Maternal Near-Miss in Tertiary Care: Definition, Indications, Management Typologies, Outcomes and Prospects for Improvement- A Comprehensive Review
DOI:
https://doi.org/10.64149/J.Carcinog.24.3s.47-50Keywords:
Maternal Near‑Miss; Severe Maternal Outcomes; Postpartum Haemorrhage; Pre‑Eclampsia; Eclampsia; Maternal Sepsis; Icu; Hdu; Early Warning Scores; Quality ImprovementAbstract
Maternal near-miss (MNM) cases—women who survive life-threatening complications during pregnancy, childbirth, or within 42 days postpartum—offer valuable insight into the effectiveness and resilience of obstetric services.
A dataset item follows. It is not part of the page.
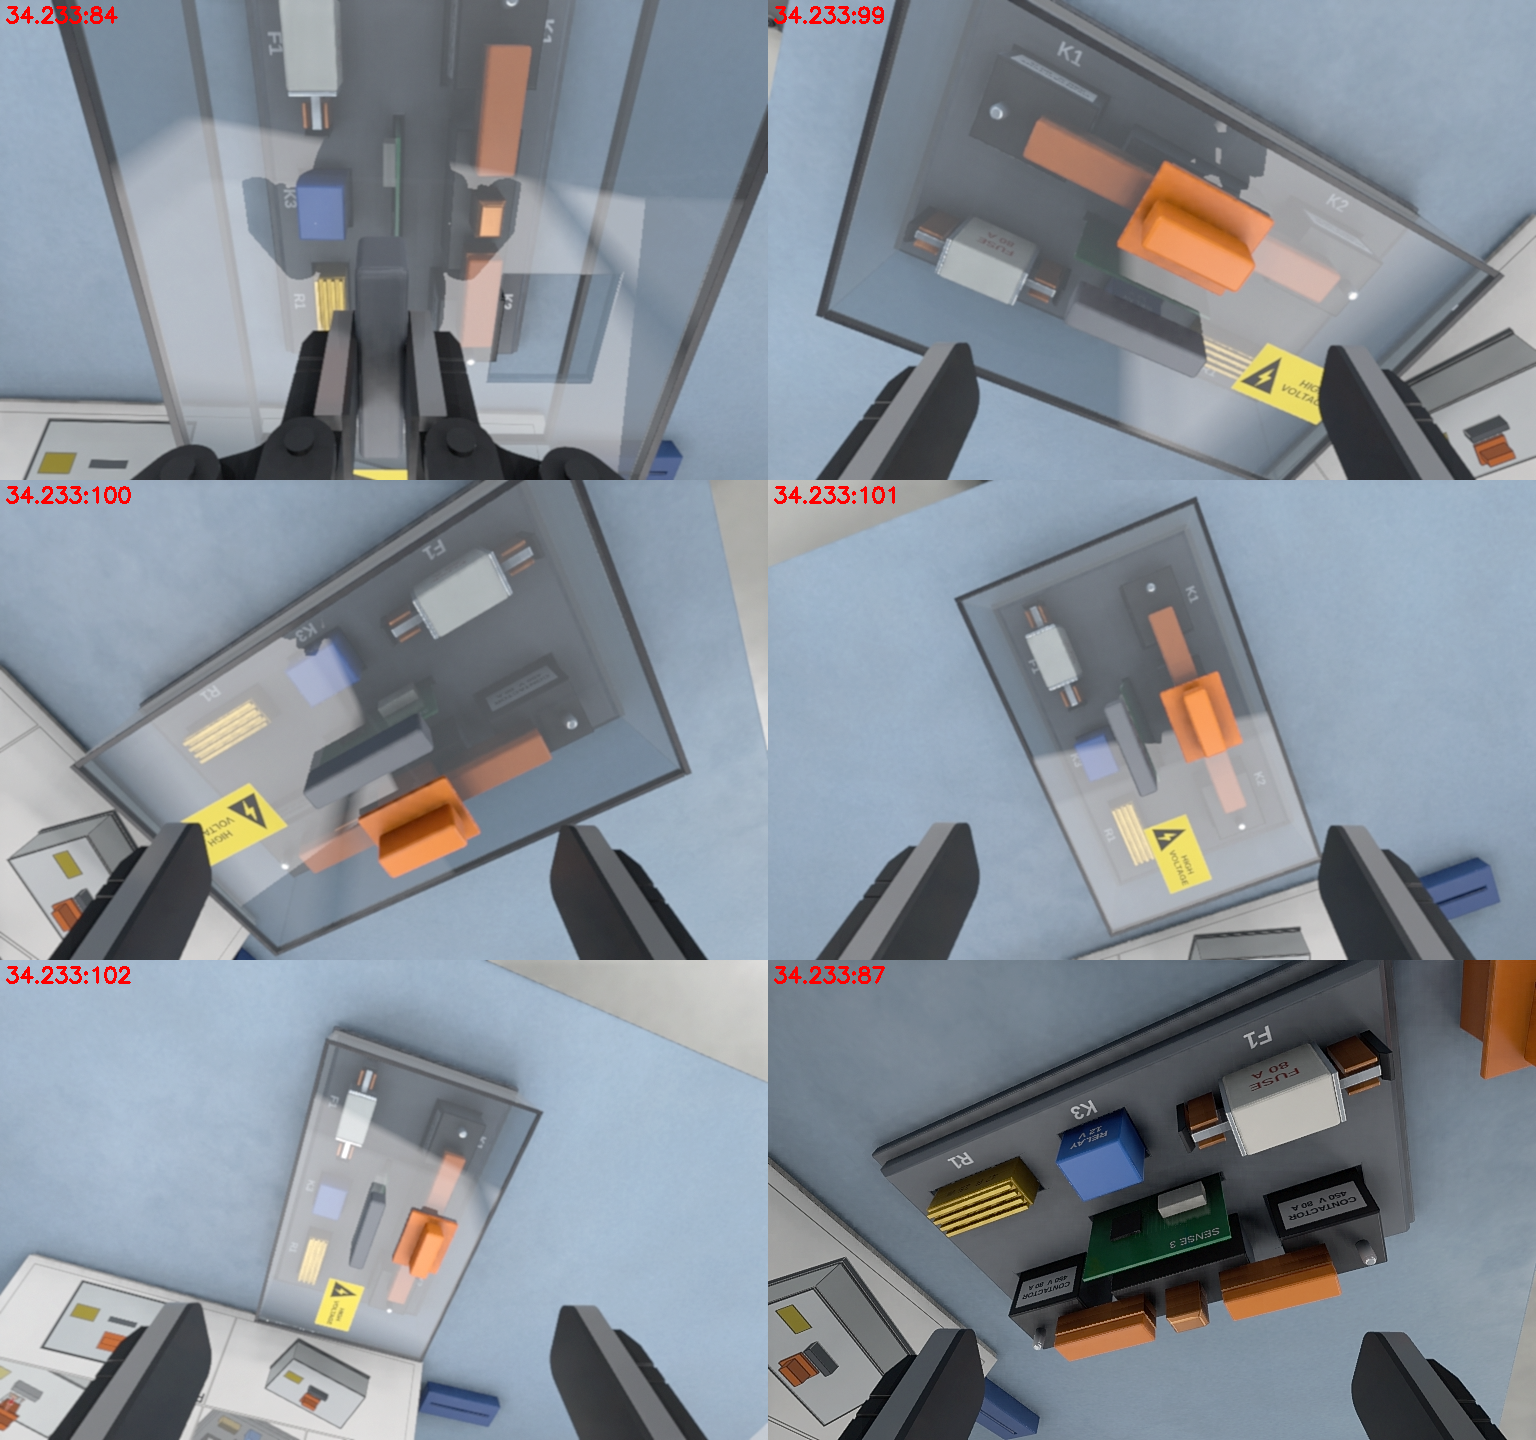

This review synthesises current definitions, recognition criteria, management strategies, outcomes, and opportunities for improving maternal care in tertiary settings, with emphasis on low- and middle-income countries (LMICs) such as India. Drawing on WHO guidelines, national protocols, and peer-reviewed literature from 2010–2025, key priority areas include postpartum haemorrhage (PPH), hypertensive disorders, and maternal sepsis, supported by evidence from ICU/HDU interventions, early-warning tools, checklists, and simulation-based training. The WHO defines MNM as survival after a life-threatening complication, using organ-dysfunction criteria across cardiovascular, respiratory, renal, hepatic, haematologic, neurologic, and uterine systems, and tracks indicators such as MNM ratio, severe maternal outcome ratio, MNM:maternal death ratio, and mortality index. In Indian tertiary hospitals, MNM ratios typically range from 8–18 per 1,000 live births, MNM:death ratios from 3–6:1, and mortality indices from 15–25%, with variability reflecting referral bias and systemic gaps. Leading causes remain PPH, hypertensive disorders (including pre-eclampsia, eclampsia, and HELLP), and sepsis, with effective bundles involving uterotonics, tranexamic acid, balloon tamponade or compression sutures, massive transfusion protocols, magnesium sulfate with antihypertensives, and prompt antibiotics with source control. Quality-improvement measures such as structured audits, expansion of obstetric critical care capacity, and team-based emergency drills have shown potential to improve recognition, timeliness, and survival. Embedding the WHO near-miss framework into routine tertiary care, supported by readiness in blood supply, critical care infrastructure, and continuous review, can reduce preventable maternal deaths and severe morbidities.